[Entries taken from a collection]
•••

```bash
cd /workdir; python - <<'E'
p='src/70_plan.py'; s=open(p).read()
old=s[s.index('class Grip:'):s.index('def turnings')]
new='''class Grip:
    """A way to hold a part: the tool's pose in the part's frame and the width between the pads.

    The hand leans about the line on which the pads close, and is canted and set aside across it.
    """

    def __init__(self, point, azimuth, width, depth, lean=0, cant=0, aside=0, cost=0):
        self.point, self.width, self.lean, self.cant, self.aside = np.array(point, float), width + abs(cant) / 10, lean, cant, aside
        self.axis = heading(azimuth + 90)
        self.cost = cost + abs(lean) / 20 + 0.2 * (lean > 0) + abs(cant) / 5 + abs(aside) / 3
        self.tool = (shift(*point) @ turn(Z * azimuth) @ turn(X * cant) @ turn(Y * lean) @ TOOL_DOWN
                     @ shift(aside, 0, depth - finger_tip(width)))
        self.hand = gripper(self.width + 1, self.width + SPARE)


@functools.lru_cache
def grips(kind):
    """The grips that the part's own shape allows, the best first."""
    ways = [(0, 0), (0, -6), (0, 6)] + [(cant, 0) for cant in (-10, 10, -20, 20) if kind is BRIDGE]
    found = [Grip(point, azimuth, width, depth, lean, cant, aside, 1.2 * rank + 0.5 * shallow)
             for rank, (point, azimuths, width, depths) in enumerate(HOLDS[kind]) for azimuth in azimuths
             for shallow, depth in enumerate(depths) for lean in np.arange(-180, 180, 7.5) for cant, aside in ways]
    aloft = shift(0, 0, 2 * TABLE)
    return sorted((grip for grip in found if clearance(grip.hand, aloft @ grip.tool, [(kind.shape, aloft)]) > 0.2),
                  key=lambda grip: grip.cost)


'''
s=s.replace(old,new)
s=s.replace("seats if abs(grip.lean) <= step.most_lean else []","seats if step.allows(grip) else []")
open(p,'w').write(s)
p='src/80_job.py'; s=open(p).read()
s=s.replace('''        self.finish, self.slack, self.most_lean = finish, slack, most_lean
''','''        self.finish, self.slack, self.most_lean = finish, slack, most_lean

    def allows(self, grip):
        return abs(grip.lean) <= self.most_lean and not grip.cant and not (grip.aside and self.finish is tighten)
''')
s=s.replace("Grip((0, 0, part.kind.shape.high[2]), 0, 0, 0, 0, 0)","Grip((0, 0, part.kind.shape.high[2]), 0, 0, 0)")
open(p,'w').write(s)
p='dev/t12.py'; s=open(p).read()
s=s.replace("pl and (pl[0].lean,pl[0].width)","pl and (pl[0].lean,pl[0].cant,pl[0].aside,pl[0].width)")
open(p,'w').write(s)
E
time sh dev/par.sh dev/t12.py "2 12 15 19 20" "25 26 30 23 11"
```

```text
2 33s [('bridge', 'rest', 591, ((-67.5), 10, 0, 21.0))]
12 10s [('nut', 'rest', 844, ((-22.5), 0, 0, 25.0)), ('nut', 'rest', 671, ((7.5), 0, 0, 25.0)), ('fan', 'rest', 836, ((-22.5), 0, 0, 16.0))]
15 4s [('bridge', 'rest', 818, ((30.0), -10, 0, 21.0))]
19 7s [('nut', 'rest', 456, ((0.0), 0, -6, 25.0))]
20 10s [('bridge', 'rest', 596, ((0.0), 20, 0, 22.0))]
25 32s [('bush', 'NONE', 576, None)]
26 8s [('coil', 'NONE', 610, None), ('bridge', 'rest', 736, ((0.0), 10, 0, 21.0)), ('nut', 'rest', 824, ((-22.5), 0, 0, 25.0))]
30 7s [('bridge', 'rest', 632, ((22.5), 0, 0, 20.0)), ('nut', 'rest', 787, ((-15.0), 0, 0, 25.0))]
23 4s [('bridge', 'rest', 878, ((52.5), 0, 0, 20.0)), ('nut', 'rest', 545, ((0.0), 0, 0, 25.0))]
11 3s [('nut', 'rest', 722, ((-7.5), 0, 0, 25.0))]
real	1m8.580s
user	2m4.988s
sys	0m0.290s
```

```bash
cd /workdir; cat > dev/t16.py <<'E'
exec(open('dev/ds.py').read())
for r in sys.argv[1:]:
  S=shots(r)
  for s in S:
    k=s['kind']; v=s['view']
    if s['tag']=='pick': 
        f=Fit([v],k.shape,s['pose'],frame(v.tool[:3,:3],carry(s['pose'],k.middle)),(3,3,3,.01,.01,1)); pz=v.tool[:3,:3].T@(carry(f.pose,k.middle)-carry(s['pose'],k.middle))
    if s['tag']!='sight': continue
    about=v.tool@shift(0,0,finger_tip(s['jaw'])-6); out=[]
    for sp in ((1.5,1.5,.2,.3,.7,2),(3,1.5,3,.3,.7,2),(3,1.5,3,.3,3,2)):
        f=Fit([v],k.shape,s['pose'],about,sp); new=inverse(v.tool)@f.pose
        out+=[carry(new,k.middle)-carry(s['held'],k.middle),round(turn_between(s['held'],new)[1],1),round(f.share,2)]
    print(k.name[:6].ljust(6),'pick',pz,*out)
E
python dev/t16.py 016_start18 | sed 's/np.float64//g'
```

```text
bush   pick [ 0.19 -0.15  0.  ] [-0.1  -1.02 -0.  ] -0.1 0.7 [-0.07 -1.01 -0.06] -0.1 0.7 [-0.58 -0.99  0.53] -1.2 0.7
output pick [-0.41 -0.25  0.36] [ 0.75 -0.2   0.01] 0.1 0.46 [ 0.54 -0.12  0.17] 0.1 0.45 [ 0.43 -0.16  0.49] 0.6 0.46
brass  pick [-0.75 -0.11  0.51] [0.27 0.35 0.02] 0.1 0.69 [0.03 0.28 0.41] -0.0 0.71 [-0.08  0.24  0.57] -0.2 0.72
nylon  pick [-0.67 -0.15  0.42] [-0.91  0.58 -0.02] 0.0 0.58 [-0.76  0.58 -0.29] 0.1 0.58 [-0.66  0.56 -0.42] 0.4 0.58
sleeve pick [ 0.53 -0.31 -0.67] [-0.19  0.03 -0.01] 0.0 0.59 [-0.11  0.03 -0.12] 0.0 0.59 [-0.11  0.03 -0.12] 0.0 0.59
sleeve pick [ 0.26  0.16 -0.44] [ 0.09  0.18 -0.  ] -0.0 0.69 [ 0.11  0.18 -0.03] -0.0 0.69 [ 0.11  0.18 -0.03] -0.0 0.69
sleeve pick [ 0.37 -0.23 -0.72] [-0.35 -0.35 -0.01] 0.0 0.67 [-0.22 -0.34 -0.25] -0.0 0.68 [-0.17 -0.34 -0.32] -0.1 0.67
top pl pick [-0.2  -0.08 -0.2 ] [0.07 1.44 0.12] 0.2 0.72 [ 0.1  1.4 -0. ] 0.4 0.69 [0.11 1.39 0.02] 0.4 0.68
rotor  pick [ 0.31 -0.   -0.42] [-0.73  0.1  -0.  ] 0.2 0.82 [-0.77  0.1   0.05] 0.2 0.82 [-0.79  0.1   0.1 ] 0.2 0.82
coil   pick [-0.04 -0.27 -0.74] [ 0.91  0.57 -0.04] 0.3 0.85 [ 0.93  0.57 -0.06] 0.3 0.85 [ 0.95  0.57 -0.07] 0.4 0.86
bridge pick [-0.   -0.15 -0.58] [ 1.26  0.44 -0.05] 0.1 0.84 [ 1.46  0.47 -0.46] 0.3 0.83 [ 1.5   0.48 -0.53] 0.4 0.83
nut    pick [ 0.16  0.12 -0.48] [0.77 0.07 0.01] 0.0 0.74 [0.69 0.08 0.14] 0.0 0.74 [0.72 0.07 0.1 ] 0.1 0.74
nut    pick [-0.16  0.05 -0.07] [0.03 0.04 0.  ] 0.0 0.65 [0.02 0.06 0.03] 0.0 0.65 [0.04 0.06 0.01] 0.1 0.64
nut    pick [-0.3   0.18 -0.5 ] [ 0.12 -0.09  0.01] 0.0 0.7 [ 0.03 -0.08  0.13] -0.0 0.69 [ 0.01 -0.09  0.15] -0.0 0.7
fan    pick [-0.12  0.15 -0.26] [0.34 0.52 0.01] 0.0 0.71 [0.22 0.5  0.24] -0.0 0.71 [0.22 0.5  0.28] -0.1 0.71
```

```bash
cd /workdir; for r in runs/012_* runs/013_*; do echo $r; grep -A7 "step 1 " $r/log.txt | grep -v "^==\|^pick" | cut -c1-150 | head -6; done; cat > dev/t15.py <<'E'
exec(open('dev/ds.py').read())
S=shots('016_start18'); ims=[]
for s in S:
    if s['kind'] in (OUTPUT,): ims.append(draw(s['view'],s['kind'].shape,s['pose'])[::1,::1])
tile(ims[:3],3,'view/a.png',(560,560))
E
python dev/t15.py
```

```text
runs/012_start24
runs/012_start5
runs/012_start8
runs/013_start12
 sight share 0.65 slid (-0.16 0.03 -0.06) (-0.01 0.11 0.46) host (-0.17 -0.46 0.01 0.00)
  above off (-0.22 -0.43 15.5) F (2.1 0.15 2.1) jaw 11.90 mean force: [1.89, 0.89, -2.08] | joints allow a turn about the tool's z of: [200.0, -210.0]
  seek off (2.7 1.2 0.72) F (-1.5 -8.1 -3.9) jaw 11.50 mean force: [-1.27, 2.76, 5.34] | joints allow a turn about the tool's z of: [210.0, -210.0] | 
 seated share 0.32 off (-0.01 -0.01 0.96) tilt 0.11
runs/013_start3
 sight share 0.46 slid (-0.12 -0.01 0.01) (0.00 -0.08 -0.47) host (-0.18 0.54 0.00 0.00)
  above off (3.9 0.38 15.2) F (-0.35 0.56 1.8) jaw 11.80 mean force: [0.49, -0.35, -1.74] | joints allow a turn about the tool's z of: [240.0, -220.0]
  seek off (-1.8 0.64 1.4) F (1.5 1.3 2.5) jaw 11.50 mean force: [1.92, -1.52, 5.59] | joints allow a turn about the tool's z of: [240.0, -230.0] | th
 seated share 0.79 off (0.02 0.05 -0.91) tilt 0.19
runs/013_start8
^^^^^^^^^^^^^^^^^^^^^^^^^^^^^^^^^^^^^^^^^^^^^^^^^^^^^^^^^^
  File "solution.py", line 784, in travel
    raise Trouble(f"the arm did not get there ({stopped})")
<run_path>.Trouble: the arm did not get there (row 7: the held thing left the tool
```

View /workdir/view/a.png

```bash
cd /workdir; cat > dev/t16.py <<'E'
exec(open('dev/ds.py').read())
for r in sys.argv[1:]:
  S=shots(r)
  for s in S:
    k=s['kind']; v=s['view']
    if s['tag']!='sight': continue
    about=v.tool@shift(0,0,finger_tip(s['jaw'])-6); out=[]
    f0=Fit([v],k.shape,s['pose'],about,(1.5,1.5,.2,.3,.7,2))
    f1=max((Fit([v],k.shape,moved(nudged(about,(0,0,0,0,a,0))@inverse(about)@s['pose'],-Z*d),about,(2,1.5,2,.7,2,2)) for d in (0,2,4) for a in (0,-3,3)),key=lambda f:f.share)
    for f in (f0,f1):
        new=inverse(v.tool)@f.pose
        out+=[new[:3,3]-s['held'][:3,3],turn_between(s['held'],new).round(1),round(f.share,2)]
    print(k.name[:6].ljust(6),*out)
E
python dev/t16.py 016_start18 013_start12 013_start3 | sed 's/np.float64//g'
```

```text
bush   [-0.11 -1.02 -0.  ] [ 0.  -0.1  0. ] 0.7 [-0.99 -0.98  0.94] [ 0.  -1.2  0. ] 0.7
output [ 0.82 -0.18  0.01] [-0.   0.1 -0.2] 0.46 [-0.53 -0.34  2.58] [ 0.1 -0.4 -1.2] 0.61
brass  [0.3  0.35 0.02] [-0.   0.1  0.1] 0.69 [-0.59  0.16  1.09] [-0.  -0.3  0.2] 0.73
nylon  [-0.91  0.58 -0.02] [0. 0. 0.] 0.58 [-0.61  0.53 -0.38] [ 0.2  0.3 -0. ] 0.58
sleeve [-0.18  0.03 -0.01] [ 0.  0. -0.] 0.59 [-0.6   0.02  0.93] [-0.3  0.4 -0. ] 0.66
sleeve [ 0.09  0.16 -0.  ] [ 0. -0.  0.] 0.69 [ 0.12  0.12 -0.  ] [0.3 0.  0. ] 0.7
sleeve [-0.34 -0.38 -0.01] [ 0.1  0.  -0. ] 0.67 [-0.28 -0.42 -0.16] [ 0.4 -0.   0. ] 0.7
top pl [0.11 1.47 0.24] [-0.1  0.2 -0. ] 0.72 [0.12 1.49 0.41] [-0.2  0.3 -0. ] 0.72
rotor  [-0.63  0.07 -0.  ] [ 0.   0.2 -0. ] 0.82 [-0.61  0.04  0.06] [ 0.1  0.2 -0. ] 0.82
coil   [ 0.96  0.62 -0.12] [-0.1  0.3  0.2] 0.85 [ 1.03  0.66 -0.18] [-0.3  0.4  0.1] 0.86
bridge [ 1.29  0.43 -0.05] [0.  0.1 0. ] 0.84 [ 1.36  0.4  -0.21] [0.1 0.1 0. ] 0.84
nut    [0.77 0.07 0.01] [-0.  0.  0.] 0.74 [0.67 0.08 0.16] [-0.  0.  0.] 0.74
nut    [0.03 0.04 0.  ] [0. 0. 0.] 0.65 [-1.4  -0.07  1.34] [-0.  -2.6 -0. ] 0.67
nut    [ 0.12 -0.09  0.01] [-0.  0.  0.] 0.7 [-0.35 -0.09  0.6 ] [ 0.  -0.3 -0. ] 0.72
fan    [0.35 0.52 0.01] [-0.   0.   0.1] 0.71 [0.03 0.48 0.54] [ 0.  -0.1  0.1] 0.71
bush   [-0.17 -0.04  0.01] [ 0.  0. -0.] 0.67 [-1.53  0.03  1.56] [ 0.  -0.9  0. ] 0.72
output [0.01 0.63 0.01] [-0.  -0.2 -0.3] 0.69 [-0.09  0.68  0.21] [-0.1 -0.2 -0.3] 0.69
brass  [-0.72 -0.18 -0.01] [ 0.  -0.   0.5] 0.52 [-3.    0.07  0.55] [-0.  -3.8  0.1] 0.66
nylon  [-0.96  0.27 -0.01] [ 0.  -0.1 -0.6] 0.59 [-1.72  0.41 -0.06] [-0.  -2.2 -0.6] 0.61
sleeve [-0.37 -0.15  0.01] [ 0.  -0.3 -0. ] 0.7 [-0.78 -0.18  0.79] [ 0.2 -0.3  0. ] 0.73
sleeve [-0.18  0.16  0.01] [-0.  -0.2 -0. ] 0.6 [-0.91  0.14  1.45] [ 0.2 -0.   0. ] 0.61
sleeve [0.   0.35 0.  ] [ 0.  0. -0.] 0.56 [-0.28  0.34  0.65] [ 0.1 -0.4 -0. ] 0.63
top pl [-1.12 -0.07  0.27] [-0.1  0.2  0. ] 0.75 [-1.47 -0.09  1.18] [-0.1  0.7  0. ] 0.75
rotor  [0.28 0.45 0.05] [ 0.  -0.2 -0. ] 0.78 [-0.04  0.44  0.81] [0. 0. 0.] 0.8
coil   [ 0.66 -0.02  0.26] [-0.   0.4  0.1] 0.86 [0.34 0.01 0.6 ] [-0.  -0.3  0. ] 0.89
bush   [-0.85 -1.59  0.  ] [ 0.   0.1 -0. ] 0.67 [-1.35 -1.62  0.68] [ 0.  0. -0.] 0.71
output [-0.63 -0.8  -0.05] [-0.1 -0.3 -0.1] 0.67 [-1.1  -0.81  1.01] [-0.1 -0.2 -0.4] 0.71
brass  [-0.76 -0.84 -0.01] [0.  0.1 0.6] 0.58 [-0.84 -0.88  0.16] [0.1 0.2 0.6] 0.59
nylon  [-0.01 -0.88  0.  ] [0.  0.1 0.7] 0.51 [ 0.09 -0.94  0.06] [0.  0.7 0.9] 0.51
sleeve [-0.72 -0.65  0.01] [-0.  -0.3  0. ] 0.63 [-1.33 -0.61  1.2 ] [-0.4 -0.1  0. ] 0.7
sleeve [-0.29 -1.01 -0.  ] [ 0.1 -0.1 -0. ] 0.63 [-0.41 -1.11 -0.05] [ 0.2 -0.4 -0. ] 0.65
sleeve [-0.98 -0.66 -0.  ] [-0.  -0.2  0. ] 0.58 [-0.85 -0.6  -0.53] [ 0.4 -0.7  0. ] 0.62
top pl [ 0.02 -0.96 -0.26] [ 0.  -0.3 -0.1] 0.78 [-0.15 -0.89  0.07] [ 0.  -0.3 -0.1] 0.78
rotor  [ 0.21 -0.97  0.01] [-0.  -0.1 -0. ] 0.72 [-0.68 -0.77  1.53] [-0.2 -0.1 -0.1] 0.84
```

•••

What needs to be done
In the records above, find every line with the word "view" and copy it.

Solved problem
    k=s['kind']; v=s['view']
    if s['kind'] in (OUTPUT,): ims.append(draw(s['view'],s['kind'].shape,s['pose'])[::1,::1])
tile(ims[:3],3,'view/a.png',(560,560))
View /workdir/view/a.png
    k=s['kind']; v=s['view']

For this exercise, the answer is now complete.